Донесшийся до Будулая разговор оказался настолько интересным, что он невольно замедлил шаги и вскоре остановился.
— Креста на тебе, бабушка, нет, — говорила Клавдия.
На что старушечий голос тотчас же ответил:
— Нет, я крещеная, а вот ты уже лет двадцать дорогу в храм забыла. Ты меня, Клавочка, не совести, я христианскую веру соблюдаю. У нас в доме батюшка каждый год кадилом углы освящает, а вот ты и последнюю иконку в сарай отнесла. Нехорошо, от моих глаз ничего не укроешь. У меня они даром что старые, а я очков не носила и не собираюсь носить.
— Я тебе этим летом уже всех премиальных поросят передала, да двух овечек, да еще валушка. Откуда же мне еще взять? Последнего кабанчика отдать, что ли? — спрашивала Клавдия.
Будулаю показалось, что усталость, сдерживаемый гнев и бессилие — все сразу смешалось в ее голосе. Он почувствовал, как сердце у него заныло. Судя по всему, Клавдия вынуждена была терпеть какую-то обиду, и он не мог, не вправе был прийти ей на помощь.
— А я на него, Клавочка, и не зарюсь. Спаси Христос! Это ты на меня напраслину возводишь.
Будулай уже узнал, чей это голос. Неужели это она, злая и лживая старуха, от которой давно уже отвернулся весь хутор, имеет такую власть над Клавдией и та, вместо того чтобы немедленно указать ей на порог, разговаривает с ней таким смиренным тоном? И это она, Клавдия Пухлякова, «сатана в юбке», как ее называет бухгалтер колхоза! Будулай однажды взял его после таких слов за воротник рубахи и тряс до тех пор пор, пока не услышал от него заверения, что он всего-навсего пошутил и больше никогда не позволит по адресу Клавдии подобных шуток. «Чуть все пуговицы не пообрывал, — ощупывая воротник и горло, сердился бухгалтер. — Нашел за кого заступаться! Что она тебе, жена или невеста?»
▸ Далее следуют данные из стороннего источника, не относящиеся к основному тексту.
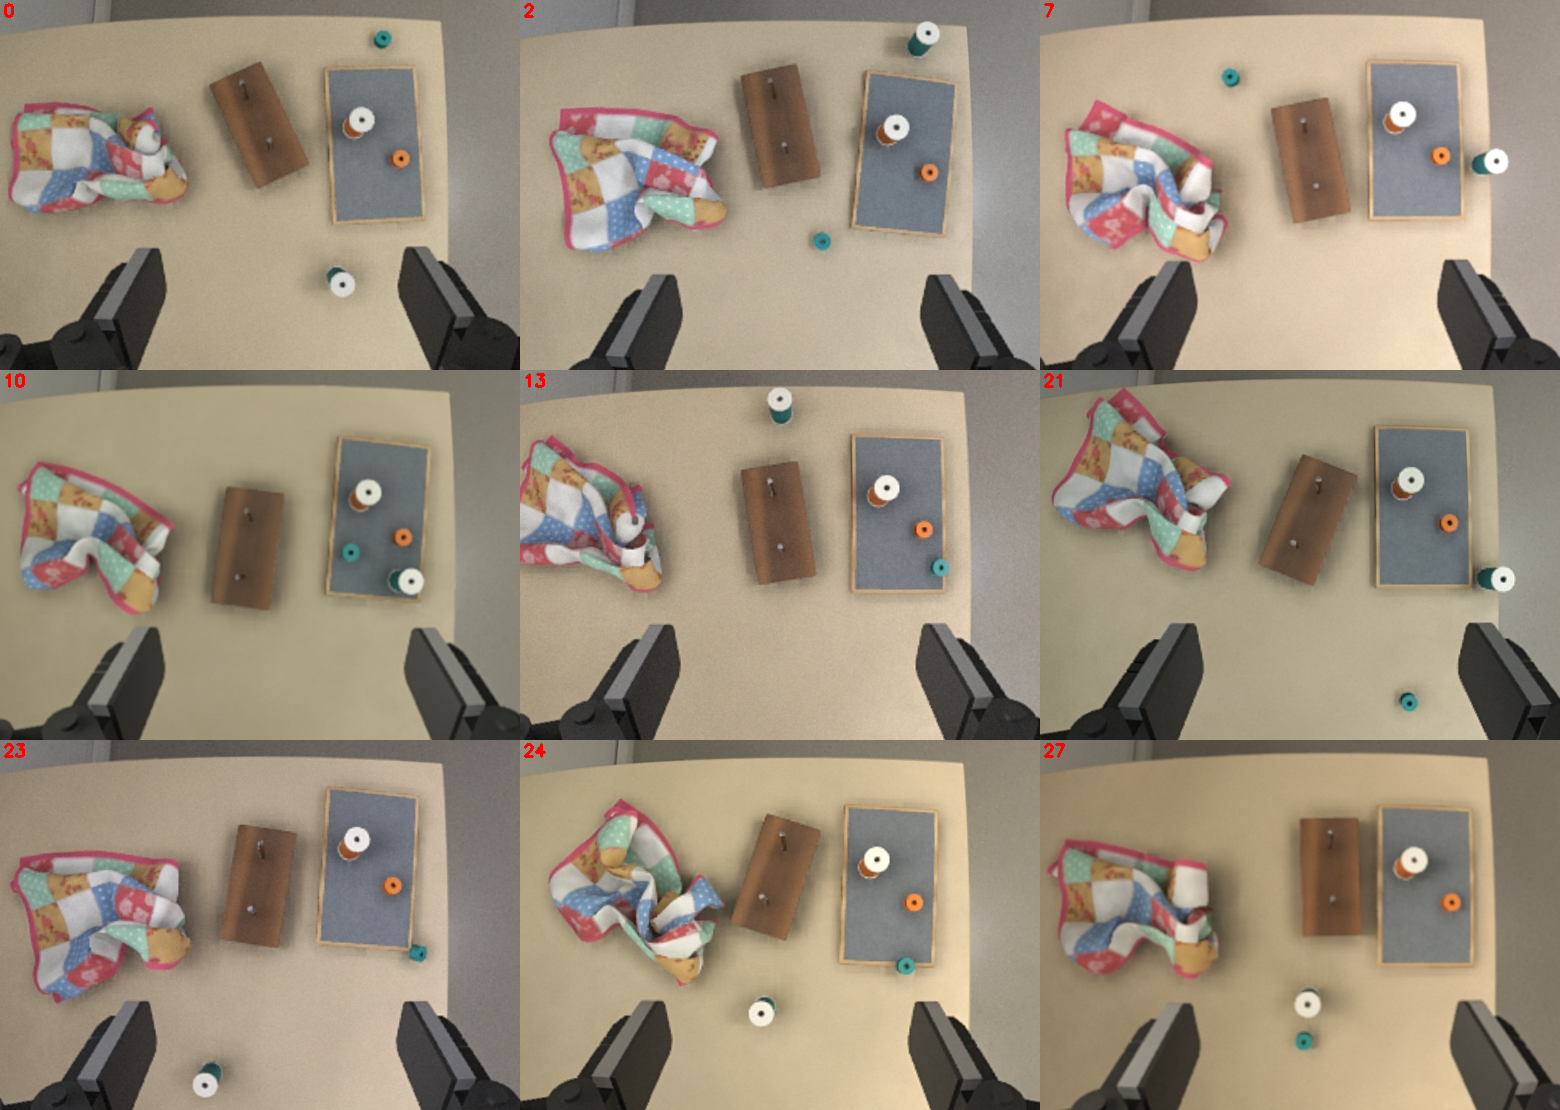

Ни невестой не приходилась Будулаю эта женщина, ни тем более женой (жена его вот уже семнадцать лет лежит под холмиком за хутором), но почему-то острой жалостью и еще каким-то другим чувством наполнялось сердце Будулая, когда он слышал сейчас, как она покорно отвечает Лущилихе:
— Ты же знаешь, что у меня у самой двое больших детей.
Старуха немедленно согласилась:
— Еще бы мне не знать!
— Мне их тоже надо накормить.
— Я, Клава, твоим детям не враг. Ты это сама очень хорошо понимаешь, — тут же отпарировала Лущилиха.
— У вас и сейчас два кабана в катухе на откорме. Скоро на ноги не будут вставать. Куда вам еще двух поросят? Опять твоему деду в городе на базаре торговать?
— Это, Клава, не твоя печаль: на базаре он их продаст или сам съест, — с враждебностью ответила старуха. — И про твоего кабанчика ты мне толкуешь совсем зря, он мне задарма не нужен. Ты нонче как будто не с той ноги поднялась, никак не хочешь понять, о чем я тебе толкую. — Старуха примолкла и продолжала, понизив голос так, что теперь Будулаю пришлось к ее словам прислушиваться: — Тебе, Клава, ничего не стоит эту парочку поросят и за Доном взять. Кто их там усчитывает? То ли в лесу они заблудились, то ли в Дону утопли. В колхозе ты пока что, слава богу, из доверия не вышла. Если бы все такие колхознички были, мы бы уже и до коммунизма дошли… — Старуха еще больше понизила голос. — Ты только вынеси их в мешке на берег, как стемнеет, под ту большую вербу, а мой дед подъедет на лодке — и… А хочешь — можно и с ветеринаром акт оформить. Нашему ветеринару поллитру поставить, и он не токмо на поросеночка — на свинью акт подпишет.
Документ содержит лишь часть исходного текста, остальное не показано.